Il
ragazzo che amava Anna Frank
“C''è una voglia forte nociva nella gente: è la voglia di fare arrabbiare, di uccidere
ed assassinare”. Queste sono le parole di una ragazza di tredici anni, che è morta durante l''infame guerra dei nazisti.
Il “diario di Anna Frank” è il libro che riporta le memorie di une giovane donna, Anna Frank, che ha vissuto nascondendosi dai nazisti ad Amsterdam con un gruppo di persone. Estratti del suo giornale intimo intitolato “HETCH TERHUIS” (“la dépendance” segreta) sono stati pubblicati nel 1947. Il libro ha ispirato delle opere teatrali, romanzi, dei film e degli articoli di giornali…ed è già stato pubblicato in più di 50 lingue avendo stabilito un record di vendita de plus più di 31 milioni di copie.
"Il
ragazzo che amava Anna Frank" è un
romanzo di finzione storico scritto dalla scrittrice Ellen Feldman. L''autore, in visita nella casa di Anna Frank, in Olanda, ha appreso dalla guida turistica che ogni persona che si era rifugiata in via Prinzengrach, n. 263 ad Amsterdam era morta eccetto Peter Van Pels, il ragazzo che amava Anna. Ed è così che Ellen Feldman ha avuto l''idea di scrivere un romanzo. Leggendo il giornale dove Anna aveva riportato una conversazione con Peter, Feldman scoprì che Peter, nel caso fosse sopravissuto alla guerra, desiderava andarsene via per poter vivere in un luogo dove nessuno lo avrebbe conosciuto e dove avrebbe anche dimenticato di essere ebreo. Il 16 febbraio 1944, Anna ha scritto "Perter ha detto che la vita sarebbe stata più facile se fosse stato cristiano o potesse diventarlo dopo la guerra." L''autrice, nonostante abbia scoperto più tardi che Peter morì il 5 maggio 1945, 3 giorni prima della fine della guerra a Mauthausan all’età di 19 anni e che Anna morì di tifo a Bergen Belsen all’età di 15 anni, ha deciso di immaginare ciò che sarebbe avvenuto se Peter avesse realizzato il suo sogno.
“Il ragazzo che amava Anna Frank” è un romanzo unico e molto interessante, un capo-lavoro che non racconta soltanto la storia di Anna Frank, ma anche la disperazione che gli ebrei hanno testimoniato. In questa storia, dopo la liberazione Peter, torturato e sconvolto, ha seppellito il suo passato ed è riuscito ad arrivare a New-York. Si è presentato come cristiano di Amsterdam e come una vittima. Si è investo in un affare di costruzione di case ed si è impegnato molto per vivere una vita soddisfacente. Nessuno ha mai conosciuto la sua vera identità, neppure sua moglie Madeleine, chi, guarda caso, era una bella donna ebrea che ha cresciuto i suoi tre bambini. Ma improvvisamente la sua vita è cambiata, quando vede Madeleine leggere nuovo libro che è stato pubblicato “il diario di una giovane donna”. Peter fu terrorizzato. Ha fatto degli sforzi enormi per nascondersi, per non tradire il suo stato d’animo. Tuttavia, non ha mai avuto il coraggio di rivelare la verità. Ma quando ha saputo che il diario mancava di rispetto a suo padre, Peter ha pianto e ha rivelato il segreto agli altri.
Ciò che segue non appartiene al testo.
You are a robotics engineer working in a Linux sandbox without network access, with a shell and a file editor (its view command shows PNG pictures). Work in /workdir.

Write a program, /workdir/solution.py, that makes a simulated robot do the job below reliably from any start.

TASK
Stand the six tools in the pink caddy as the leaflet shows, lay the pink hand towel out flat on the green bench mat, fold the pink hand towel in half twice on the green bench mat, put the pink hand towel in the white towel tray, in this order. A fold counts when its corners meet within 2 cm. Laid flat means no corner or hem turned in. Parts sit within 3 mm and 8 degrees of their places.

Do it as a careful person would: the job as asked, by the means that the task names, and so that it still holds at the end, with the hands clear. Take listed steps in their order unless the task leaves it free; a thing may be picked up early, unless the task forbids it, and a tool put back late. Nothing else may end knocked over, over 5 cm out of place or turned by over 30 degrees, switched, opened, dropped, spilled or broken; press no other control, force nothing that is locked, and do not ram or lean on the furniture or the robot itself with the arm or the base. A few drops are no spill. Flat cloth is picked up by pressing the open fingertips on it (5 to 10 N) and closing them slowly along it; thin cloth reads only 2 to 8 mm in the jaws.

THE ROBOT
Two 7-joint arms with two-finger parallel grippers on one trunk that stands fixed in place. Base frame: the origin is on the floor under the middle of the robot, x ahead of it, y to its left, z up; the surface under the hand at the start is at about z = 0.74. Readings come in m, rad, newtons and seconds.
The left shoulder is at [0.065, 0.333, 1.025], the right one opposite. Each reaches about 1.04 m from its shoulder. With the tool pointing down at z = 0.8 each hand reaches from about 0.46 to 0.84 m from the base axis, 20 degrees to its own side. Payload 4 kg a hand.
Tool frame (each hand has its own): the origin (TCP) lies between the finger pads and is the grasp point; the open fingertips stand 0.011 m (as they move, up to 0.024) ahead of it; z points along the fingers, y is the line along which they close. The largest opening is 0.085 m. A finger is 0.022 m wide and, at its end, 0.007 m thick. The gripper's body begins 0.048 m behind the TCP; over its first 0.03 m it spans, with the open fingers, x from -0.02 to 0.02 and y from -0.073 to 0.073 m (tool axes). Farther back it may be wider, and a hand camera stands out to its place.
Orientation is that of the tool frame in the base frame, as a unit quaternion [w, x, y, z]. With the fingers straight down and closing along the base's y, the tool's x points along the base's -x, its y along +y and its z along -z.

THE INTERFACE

Peter ha detto la verità, però eccetto sua moglie, nessuno lo ha creduto, neppure il padre di Anna Frank. Le sue relazioni in Europa non riescono a riconoscerlo.
La storia di Peter è un romanzo storico della Feldman che racconta la vita di Peter dopo la guerra. Nonostante sia stato torturato e spinto ad un passo della morte, l’autrice scrive: ”credo sempre che la gente è buona nel cuore del proprio cuore”.